The father of three, who believes he breathed in the asbestos fibres while cutting and shifting old fences in his early years, said the diagnosis had come as a shock.

“I used to cut the asbestos fences for an old building company and over the years I must have breathed it in. We would do things like drill a hole and blow the dust away without a thought. We just didn’t know,” he said.

“It doesn’t occur for a long time but I had been coughing and coughing for quite a while.

“The wife said I had to go to the hospital. They did an X-ray then drained about 41/2 litres from my lungs. I was in hospital for a week.

“After some more testing they found out my right lung had collapsed from all the fluid.

“In August I found out the cause. I have to do a lot more reading in to it. My specialist said he’s put me on a treatment plan.”

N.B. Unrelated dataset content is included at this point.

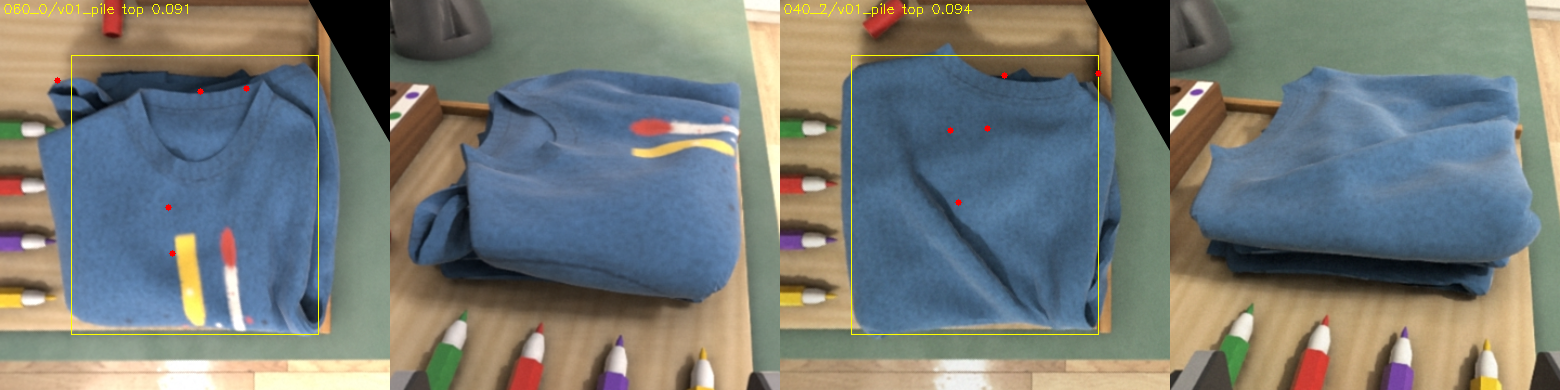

Ryan said he wouldn’t let this new challenge get the better of him, and he plans to continue teaching boxing for a long time to come.

“People know I have something wrong, and it doesn’t hurt to let people know what that is,” he said.

“I’m going to just keep doing what I’m doing. We’re all going to die sometime so I just don’t worry about it.”

Ryan said he will continue to lend a hand wherever he’s needed at the Geraldton PCYC, which includes planning boxing lessons for local youth several times a week.

He said he hoped by speaking out and showing the internal strength a lifetime in the ring had given him, he could inspire others to take up his beloved sport.

“I’ve never had a fight outside the ring,” he said.

“I always tell them if someone tries to fight you then tell them to come up to the club and then they can put the gloves on.

“Boxing is something I’ve spent my life doing, and I still love it.”